Perhaps you also have a fuzzy memory of studying the play, “Our Town,” in Senior English. Minimalist staging was used in the play: the actors sat on chairs set in orderly rows to simulate being dead and buried in the graveyard. This gave them the opportunity to discuss their lives and their town.
Have you thought about what’s going on in your town lately? Unless you are living in an oil/gas boom town or in a town sucking resources from the rest of the country (Washington,DC), then your town probably has a lot in common with the towns I’ve lived in lately.
Just ask yourself some questions about your town: “is it booming with growth or is it visibly decaying?” “What industry consistently employs the most people?” “How does this industry invest in your town?”
My answers are, “decaying; government; buildings.”
Seriously. Look around you. The employer that has consistently expanded by erecting the newest and largest structures in town is government.
The very small town I work in has multiple downtown structures completely abandoned and falling apart. No one bothers to do anything about it – it’s just not worth the effort.
In stark contrast, just across the street from the aging, decaying structures is a decades-newer multi-story building. It dominates the main thoroughfare through town, occupying the choicest location. It is the county administration building.
I was shocked, and yet not so, to recently learn that the site was formerly occupied by a thriving hotel. A hotel that brought tourists, trade, and investment to the area.
No more striking example of what is wrong with our towns could possibly be presented.
You see, government does not invest or grow anything. Economic growth is simply the ability to produce more of the goods and services that we want while using consistently fewer resources. Businesses accomplish this by investing and then reinvesting any profits earned.
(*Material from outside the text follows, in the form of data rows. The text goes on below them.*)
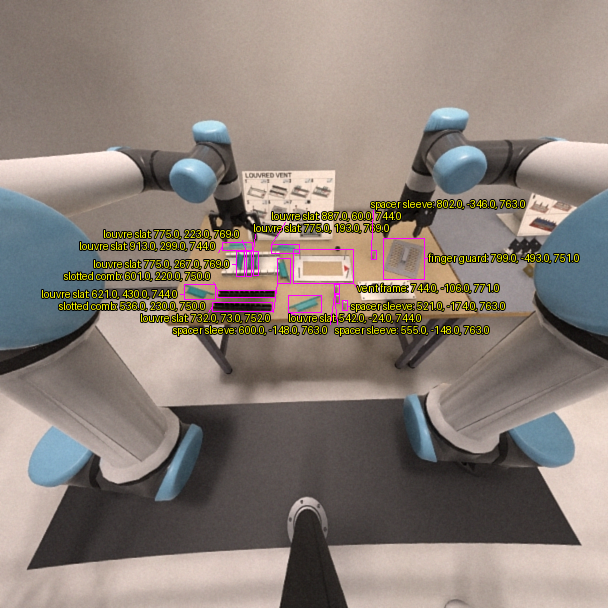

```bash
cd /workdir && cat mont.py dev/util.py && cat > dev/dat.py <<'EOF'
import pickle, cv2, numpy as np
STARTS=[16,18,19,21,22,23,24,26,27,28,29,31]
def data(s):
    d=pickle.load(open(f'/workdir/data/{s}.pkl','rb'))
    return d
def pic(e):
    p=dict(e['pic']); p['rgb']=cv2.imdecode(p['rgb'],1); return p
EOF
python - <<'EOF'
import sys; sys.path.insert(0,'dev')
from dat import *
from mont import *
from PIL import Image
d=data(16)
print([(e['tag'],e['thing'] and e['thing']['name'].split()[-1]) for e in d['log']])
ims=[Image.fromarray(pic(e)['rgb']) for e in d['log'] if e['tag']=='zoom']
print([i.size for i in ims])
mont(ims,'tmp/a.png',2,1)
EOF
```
Government does no such thing. It exists entirely off of the taxes taken from productive business. It invests nothing that will allow it to produce more goods and services with fewer resources in the future. It doesn’t need to. Like a leach it depends on business to do this for it. This is a self-destructive model of consumption without investment.
The simple fact is that increased government consumption resulting in downtown real estate takeovers is destroying our towns.
Don’t believe me? Look around your town. Look at reality in bricks and mortar. The answer to Our Town’s decay is staring us in the face.